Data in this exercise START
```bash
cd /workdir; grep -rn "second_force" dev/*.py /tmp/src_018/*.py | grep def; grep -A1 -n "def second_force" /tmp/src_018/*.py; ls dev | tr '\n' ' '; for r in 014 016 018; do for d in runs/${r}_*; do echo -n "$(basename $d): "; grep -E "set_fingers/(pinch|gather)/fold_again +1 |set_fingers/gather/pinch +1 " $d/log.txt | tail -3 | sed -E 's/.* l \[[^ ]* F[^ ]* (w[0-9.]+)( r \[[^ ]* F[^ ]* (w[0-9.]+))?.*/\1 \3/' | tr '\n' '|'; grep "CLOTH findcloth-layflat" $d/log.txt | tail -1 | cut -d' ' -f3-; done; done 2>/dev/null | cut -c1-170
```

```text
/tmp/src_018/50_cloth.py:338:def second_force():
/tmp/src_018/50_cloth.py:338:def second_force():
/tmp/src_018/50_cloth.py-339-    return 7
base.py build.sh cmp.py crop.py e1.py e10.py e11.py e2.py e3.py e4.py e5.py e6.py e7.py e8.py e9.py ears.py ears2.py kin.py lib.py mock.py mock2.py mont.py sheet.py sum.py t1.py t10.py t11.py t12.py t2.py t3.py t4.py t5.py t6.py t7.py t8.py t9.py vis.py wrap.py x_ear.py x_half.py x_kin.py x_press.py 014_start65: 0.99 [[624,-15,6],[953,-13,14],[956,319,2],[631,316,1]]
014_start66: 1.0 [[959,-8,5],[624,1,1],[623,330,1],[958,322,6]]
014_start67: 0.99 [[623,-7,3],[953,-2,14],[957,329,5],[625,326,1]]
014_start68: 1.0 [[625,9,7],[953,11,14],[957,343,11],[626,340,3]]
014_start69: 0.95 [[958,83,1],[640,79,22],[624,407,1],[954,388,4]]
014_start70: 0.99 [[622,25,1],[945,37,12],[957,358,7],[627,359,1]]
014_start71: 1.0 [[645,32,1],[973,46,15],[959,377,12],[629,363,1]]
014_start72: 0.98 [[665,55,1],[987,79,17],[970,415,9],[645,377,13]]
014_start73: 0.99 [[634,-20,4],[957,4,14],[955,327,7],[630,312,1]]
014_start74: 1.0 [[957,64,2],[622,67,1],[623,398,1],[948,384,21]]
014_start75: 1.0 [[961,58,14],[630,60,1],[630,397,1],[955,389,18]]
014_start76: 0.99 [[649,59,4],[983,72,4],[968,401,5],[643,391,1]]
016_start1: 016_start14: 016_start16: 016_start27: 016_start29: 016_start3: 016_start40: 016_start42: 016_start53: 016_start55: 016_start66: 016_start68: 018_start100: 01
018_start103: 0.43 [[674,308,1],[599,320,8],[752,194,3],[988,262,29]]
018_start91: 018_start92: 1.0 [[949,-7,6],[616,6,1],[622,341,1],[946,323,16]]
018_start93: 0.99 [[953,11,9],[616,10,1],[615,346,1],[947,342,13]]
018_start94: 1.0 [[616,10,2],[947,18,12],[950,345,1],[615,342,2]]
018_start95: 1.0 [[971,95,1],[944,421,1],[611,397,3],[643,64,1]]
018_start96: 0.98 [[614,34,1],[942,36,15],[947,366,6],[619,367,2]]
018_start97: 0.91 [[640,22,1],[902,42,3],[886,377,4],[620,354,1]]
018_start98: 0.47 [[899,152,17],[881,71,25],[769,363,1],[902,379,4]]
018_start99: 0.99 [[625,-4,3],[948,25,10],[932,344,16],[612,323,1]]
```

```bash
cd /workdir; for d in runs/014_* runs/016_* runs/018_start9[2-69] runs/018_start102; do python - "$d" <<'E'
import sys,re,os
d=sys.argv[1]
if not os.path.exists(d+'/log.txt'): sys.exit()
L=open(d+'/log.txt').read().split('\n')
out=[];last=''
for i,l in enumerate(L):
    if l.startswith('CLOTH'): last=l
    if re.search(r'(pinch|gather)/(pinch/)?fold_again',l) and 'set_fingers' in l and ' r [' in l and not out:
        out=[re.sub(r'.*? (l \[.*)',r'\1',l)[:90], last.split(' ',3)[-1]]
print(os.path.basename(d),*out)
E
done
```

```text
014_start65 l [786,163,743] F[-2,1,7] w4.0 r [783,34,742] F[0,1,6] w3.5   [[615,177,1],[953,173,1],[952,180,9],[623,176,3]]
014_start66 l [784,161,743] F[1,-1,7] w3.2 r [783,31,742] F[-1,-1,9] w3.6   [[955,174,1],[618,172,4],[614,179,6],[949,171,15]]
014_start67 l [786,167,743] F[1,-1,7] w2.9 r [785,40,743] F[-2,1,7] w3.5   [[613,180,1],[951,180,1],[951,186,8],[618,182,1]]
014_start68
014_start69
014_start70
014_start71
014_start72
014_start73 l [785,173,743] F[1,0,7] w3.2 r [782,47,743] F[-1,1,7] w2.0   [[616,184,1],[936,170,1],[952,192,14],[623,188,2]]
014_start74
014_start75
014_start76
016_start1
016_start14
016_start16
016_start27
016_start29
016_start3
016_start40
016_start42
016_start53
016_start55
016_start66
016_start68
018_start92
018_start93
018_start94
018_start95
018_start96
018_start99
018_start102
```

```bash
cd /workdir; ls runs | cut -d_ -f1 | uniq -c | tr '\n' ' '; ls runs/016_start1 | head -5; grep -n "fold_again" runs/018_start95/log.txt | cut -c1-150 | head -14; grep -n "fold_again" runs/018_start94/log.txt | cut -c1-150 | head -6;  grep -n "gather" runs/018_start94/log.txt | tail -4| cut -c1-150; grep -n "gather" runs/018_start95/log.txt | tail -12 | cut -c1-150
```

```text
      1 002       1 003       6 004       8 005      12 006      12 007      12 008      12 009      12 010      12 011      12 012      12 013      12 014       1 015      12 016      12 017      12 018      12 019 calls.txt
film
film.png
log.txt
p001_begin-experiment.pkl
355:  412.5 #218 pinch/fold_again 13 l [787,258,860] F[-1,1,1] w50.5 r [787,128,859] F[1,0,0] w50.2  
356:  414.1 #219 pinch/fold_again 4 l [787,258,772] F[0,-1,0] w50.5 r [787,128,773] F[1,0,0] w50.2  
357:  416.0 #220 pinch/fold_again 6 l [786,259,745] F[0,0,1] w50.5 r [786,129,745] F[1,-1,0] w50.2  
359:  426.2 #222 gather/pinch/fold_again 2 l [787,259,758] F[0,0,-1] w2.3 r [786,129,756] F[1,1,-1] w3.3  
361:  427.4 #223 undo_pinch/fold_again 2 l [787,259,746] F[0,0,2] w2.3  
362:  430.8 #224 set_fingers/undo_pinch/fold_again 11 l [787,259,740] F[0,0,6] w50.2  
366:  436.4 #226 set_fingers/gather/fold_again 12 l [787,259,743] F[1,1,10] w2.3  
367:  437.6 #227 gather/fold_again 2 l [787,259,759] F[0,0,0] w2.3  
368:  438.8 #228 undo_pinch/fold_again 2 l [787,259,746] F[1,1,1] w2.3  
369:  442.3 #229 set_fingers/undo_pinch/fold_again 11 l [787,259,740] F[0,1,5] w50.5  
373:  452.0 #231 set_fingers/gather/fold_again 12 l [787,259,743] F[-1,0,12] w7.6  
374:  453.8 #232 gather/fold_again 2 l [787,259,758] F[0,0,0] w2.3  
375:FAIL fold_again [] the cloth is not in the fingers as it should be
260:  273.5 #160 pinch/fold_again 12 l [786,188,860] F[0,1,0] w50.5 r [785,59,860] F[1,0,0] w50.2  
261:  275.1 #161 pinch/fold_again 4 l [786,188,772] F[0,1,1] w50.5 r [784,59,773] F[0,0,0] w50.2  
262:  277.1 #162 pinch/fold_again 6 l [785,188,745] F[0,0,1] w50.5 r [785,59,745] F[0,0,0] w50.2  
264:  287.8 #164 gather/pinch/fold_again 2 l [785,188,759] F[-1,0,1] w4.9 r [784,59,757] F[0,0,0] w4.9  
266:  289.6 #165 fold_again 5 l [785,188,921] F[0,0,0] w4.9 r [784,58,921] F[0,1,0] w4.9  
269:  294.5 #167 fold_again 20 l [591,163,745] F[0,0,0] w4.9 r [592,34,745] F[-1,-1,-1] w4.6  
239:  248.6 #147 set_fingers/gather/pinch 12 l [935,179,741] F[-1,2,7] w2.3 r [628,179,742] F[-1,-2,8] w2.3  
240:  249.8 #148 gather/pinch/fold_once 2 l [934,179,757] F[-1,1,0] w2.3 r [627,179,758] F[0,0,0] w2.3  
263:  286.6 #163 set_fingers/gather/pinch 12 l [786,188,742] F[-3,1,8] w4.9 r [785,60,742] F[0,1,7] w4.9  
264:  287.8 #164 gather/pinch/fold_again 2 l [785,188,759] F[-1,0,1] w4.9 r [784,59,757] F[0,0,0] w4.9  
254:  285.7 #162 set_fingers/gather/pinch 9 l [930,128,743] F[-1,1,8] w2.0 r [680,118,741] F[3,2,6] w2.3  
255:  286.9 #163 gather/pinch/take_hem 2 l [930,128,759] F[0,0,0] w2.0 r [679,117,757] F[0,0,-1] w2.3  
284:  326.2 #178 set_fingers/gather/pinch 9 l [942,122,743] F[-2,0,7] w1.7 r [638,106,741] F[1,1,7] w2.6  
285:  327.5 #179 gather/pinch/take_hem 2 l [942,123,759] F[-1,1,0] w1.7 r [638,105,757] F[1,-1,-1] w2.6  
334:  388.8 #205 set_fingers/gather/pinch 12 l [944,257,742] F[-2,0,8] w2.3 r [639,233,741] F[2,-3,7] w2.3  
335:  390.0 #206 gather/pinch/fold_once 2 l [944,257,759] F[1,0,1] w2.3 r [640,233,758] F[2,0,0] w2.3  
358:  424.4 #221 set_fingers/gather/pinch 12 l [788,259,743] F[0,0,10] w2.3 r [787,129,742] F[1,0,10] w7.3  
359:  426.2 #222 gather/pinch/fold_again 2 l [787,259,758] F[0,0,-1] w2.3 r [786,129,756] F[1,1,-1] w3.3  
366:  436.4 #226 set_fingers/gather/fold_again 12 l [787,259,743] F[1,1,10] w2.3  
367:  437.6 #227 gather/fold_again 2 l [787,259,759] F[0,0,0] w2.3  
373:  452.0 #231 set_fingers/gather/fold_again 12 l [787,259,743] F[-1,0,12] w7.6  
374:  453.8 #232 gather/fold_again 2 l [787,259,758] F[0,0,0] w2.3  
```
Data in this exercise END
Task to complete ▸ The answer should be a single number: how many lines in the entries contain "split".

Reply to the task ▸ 2